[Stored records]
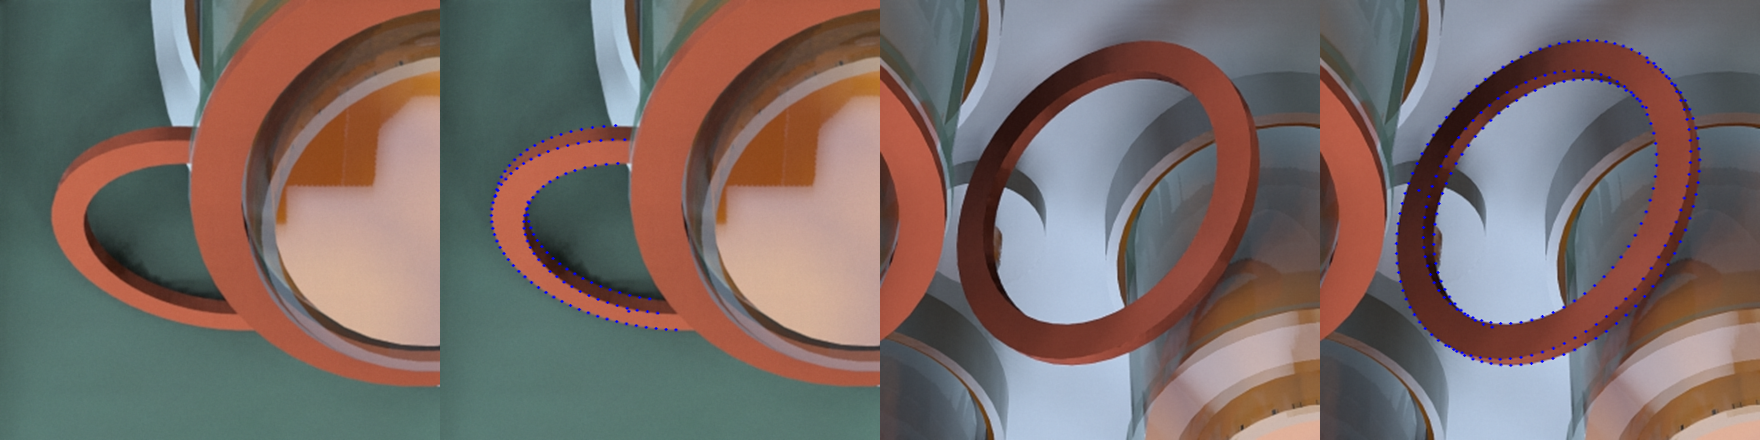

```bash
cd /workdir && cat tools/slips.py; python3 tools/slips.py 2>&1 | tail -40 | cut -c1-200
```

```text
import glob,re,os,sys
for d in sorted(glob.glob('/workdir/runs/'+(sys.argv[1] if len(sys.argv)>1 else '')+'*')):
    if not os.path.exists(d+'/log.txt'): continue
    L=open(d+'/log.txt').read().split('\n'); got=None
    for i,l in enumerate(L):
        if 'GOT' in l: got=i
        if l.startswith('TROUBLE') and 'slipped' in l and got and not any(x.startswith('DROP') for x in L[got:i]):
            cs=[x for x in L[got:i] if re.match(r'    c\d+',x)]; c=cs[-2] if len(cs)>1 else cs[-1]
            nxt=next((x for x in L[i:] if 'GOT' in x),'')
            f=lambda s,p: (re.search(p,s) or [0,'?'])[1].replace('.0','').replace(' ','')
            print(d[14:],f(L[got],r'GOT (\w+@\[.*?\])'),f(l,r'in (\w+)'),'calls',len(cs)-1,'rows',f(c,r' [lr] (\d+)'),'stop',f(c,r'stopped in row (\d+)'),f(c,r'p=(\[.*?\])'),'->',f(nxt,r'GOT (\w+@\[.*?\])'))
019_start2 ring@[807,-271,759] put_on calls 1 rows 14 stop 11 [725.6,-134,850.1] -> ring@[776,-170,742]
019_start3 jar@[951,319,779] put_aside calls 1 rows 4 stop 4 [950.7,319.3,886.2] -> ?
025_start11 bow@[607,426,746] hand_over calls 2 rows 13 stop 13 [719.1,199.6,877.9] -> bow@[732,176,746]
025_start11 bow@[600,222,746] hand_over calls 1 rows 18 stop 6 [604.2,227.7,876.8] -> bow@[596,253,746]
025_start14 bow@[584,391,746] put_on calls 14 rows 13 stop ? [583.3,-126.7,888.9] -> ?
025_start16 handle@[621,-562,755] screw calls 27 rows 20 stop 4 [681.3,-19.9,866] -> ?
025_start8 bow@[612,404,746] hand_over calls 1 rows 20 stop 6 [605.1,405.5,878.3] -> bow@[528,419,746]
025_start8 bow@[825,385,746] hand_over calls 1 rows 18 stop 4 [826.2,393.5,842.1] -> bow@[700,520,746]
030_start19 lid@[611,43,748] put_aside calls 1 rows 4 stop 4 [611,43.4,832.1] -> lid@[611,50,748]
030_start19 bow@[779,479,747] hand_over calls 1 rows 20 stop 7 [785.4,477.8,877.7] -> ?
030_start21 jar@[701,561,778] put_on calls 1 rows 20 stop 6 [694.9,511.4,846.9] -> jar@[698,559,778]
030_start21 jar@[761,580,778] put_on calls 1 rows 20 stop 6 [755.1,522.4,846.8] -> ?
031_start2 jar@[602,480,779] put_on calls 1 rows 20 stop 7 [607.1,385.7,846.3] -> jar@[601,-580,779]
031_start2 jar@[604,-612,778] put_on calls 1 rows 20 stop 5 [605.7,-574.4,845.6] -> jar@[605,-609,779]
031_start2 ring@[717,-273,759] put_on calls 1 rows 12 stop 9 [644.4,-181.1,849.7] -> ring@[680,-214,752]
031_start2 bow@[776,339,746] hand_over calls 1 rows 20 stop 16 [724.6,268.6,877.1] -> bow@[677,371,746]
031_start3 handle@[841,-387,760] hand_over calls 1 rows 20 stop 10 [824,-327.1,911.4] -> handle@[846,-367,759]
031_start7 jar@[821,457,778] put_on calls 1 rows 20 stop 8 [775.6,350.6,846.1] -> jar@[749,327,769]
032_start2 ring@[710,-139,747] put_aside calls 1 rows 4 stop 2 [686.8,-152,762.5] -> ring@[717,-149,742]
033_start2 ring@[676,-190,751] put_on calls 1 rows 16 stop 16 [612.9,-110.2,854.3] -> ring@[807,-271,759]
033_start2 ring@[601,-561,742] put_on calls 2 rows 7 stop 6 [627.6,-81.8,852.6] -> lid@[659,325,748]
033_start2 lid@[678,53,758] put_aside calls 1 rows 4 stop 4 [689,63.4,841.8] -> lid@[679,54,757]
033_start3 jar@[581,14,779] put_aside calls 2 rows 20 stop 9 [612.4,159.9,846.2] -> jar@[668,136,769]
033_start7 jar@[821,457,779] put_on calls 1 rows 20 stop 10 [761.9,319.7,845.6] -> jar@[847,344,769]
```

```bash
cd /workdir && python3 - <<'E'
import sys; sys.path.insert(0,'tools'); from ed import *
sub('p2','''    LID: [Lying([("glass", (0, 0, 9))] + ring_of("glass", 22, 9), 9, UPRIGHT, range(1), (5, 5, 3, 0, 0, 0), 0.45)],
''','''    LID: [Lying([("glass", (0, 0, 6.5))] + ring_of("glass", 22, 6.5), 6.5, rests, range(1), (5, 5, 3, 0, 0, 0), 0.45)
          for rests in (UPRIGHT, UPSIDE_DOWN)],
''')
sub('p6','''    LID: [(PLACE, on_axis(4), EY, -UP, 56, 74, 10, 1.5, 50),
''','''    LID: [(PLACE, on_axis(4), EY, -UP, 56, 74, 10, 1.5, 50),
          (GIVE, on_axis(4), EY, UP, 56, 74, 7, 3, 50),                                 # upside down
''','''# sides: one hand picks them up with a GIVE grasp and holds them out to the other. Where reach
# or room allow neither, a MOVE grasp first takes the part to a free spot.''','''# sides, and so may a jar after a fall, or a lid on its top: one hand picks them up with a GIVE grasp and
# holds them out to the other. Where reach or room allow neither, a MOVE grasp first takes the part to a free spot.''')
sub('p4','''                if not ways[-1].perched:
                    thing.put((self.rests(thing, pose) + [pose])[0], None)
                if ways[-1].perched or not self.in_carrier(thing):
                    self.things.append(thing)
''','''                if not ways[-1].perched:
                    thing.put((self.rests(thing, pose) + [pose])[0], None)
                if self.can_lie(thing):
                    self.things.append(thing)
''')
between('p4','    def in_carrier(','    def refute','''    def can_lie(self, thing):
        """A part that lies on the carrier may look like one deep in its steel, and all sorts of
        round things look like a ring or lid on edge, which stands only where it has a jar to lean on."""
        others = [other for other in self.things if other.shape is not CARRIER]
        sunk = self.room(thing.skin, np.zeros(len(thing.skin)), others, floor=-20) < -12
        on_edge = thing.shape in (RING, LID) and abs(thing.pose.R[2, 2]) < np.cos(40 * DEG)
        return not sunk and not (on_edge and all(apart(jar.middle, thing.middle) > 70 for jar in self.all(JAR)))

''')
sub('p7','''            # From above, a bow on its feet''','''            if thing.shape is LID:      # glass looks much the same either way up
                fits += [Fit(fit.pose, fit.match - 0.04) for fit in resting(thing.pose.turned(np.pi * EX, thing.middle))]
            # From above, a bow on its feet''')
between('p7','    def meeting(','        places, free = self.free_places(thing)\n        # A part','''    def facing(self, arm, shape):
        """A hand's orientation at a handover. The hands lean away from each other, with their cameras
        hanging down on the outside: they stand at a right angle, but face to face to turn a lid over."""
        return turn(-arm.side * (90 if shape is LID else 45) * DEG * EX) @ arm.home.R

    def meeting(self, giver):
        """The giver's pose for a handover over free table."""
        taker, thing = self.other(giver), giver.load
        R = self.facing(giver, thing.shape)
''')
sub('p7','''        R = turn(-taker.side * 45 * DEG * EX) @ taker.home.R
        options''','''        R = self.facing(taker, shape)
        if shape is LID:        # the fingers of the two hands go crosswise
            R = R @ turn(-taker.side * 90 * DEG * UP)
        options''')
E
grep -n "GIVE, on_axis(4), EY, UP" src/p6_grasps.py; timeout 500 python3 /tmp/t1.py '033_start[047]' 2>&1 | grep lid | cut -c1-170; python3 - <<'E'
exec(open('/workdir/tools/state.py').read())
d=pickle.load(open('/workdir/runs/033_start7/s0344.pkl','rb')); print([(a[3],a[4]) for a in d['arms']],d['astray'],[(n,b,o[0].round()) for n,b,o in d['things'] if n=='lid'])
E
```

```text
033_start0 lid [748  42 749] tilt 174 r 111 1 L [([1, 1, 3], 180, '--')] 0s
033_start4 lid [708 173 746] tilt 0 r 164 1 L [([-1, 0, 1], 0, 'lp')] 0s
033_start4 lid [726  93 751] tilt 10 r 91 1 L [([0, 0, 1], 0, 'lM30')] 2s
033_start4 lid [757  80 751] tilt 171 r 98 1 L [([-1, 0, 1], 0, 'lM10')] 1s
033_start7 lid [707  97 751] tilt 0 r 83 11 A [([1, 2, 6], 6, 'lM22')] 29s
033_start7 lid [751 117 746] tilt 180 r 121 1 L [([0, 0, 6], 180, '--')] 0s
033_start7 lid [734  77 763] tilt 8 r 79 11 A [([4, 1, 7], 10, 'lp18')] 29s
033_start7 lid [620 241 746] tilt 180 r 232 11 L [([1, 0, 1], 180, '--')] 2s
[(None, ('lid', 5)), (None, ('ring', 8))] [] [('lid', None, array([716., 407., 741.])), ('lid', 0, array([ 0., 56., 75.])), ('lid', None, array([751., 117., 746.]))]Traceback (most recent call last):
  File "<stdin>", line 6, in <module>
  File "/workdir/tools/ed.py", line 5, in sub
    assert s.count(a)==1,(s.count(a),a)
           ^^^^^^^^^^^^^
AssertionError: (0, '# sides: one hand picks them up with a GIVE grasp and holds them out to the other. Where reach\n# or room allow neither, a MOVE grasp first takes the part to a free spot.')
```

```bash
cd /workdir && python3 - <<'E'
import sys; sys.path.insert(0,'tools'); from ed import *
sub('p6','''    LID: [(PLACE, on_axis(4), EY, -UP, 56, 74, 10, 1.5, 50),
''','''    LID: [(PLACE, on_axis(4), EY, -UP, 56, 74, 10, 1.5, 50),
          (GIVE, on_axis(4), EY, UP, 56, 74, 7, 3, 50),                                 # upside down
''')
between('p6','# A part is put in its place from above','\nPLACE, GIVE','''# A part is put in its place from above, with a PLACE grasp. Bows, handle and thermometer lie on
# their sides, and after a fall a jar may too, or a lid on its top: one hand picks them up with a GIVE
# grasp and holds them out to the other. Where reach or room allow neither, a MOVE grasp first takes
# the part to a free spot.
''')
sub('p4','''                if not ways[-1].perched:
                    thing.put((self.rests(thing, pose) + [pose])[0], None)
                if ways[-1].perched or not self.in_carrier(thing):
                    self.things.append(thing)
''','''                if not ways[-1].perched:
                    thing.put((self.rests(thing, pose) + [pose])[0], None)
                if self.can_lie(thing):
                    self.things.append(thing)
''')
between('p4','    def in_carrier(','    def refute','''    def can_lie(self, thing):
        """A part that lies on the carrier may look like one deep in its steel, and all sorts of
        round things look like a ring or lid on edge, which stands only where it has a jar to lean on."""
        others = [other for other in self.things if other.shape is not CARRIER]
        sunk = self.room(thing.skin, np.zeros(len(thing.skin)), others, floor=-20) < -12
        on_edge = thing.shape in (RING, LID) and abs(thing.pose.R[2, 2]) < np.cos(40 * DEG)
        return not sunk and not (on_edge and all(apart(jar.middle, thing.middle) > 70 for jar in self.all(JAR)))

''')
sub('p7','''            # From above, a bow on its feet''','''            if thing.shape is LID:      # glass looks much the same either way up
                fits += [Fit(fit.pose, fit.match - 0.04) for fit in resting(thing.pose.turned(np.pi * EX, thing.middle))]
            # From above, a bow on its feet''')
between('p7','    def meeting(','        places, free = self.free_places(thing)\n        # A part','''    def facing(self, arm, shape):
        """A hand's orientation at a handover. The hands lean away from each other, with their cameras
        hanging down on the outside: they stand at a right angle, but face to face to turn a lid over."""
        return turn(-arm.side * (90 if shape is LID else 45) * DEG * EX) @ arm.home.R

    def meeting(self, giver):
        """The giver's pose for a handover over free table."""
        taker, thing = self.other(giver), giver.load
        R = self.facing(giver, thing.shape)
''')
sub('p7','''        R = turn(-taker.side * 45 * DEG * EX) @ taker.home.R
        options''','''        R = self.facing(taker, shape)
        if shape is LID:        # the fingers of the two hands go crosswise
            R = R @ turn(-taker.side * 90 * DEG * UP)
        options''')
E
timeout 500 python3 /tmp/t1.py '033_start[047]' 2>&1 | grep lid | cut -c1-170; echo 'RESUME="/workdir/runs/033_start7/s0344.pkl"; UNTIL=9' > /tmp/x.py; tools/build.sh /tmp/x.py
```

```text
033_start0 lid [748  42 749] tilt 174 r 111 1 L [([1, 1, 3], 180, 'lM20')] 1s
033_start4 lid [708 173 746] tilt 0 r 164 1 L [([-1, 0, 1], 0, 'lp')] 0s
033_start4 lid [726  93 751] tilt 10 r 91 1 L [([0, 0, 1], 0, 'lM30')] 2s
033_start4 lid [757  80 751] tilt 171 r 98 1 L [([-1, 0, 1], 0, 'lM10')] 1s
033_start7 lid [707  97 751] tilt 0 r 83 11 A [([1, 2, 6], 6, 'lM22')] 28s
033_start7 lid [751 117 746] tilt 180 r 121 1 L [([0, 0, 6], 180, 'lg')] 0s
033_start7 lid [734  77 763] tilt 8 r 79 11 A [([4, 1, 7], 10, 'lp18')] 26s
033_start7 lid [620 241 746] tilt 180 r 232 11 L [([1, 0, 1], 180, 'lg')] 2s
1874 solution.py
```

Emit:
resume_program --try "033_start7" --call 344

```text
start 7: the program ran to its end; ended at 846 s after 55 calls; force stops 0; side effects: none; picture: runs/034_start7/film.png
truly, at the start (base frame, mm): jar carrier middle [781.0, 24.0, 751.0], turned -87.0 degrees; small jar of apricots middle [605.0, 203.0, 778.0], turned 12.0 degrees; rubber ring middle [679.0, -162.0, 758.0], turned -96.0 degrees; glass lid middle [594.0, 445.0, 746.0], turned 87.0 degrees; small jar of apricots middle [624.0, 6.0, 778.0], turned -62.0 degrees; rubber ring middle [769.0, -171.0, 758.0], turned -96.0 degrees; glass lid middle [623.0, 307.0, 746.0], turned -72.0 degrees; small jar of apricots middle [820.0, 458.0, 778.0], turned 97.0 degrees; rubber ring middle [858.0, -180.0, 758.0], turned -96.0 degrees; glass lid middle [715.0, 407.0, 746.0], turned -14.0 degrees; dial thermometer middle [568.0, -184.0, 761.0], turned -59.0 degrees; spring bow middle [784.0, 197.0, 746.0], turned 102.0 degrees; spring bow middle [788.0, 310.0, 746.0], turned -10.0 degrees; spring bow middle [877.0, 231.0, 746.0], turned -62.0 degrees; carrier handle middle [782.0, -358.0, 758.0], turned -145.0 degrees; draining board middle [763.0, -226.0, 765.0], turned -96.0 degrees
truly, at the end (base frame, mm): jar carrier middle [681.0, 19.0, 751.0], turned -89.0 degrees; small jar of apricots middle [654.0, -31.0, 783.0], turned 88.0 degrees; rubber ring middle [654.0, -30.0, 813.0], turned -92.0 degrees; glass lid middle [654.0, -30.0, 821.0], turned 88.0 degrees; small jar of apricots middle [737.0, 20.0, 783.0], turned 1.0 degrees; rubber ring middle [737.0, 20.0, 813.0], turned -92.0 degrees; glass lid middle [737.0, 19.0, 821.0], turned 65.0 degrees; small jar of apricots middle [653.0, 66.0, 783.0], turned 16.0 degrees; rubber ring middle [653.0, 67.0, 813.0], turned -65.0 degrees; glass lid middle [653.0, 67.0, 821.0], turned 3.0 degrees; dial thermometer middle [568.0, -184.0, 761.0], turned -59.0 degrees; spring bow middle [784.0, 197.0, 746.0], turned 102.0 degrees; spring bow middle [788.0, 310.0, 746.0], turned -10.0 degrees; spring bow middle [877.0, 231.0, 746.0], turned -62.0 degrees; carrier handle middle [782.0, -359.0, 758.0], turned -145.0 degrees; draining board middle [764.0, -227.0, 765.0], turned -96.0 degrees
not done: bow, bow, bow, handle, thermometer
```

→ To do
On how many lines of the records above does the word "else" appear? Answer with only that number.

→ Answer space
4